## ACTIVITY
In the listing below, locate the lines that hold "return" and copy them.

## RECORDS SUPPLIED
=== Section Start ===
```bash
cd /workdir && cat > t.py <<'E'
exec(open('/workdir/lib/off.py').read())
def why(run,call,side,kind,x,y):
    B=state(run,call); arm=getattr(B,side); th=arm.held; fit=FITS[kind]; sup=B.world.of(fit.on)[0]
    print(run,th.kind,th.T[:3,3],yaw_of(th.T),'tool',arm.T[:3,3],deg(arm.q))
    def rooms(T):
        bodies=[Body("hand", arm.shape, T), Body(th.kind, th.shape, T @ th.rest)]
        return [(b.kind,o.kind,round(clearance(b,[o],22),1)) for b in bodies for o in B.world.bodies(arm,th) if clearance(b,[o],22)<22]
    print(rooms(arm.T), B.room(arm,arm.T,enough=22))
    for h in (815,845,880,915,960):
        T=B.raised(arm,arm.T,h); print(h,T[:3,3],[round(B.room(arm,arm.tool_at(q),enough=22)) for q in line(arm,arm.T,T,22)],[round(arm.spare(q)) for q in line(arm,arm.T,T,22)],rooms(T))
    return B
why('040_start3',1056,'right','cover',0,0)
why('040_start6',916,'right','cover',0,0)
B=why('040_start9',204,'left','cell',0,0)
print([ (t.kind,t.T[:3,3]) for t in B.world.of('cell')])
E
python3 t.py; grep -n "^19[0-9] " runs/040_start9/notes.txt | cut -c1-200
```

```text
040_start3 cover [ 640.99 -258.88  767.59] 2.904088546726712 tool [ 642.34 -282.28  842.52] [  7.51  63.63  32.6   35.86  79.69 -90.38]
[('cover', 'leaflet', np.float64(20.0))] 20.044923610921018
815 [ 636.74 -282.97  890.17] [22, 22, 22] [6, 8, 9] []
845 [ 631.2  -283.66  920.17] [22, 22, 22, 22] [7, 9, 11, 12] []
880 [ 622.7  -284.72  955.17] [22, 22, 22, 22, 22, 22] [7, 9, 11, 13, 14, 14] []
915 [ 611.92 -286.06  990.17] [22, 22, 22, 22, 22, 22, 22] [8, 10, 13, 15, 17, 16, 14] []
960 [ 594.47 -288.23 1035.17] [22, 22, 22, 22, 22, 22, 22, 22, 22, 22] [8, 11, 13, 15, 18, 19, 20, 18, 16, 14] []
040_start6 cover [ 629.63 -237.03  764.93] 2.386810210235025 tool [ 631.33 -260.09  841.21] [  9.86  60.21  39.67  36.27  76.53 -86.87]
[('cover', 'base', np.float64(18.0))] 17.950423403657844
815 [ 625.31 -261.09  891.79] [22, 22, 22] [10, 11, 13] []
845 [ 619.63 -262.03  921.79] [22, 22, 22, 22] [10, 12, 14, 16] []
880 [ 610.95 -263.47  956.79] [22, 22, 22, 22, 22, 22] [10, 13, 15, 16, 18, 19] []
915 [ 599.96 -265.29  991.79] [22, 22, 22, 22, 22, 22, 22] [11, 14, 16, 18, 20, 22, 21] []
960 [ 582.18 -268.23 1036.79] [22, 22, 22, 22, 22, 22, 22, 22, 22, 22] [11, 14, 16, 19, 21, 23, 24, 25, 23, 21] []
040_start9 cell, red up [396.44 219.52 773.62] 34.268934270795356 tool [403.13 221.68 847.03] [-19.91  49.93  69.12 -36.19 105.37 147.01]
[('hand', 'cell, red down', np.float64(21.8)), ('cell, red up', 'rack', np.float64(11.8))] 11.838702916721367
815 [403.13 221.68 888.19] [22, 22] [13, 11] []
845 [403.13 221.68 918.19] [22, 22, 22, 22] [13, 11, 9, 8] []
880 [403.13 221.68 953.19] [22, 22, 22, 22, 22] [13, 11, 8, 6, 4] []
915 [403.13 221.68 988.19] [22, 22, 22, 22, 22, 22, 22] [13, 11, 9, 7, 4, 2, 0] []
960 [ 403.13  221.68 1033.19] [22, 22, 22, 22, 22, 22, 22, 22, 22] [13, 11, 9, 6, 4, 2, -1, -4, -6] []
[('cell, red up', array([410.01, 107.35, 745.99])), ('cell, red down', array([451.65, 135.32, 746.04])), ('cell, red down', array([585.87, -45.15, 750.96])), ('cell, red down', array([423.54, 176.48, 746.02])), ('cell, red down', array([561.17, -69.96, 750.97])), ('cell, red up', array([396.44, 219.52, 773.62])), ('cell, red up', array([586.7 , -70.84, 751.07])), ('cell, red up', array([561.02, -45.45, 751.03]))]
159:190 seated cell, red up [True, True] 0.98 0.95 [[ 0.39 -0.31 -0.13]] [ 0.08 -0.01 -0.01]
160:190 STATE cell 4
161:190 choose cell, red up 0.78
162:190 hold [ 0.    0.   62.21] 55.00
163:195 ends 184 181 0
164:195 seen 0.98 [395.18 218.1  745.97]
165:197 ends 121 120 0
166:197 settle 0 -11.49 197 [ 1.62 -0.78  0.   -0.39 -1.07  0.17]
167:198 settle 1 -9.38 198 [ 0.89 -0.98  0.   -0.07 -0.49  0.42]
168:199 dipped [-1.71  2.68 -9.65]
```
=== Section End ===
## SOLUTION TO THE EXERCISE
        return [(b.kind,o.kind,round(clearance(b,[o],22),1)) for b in bodies for o in B.world.bodies(arm,th) if clearance(b,[o],22)<22]
    return B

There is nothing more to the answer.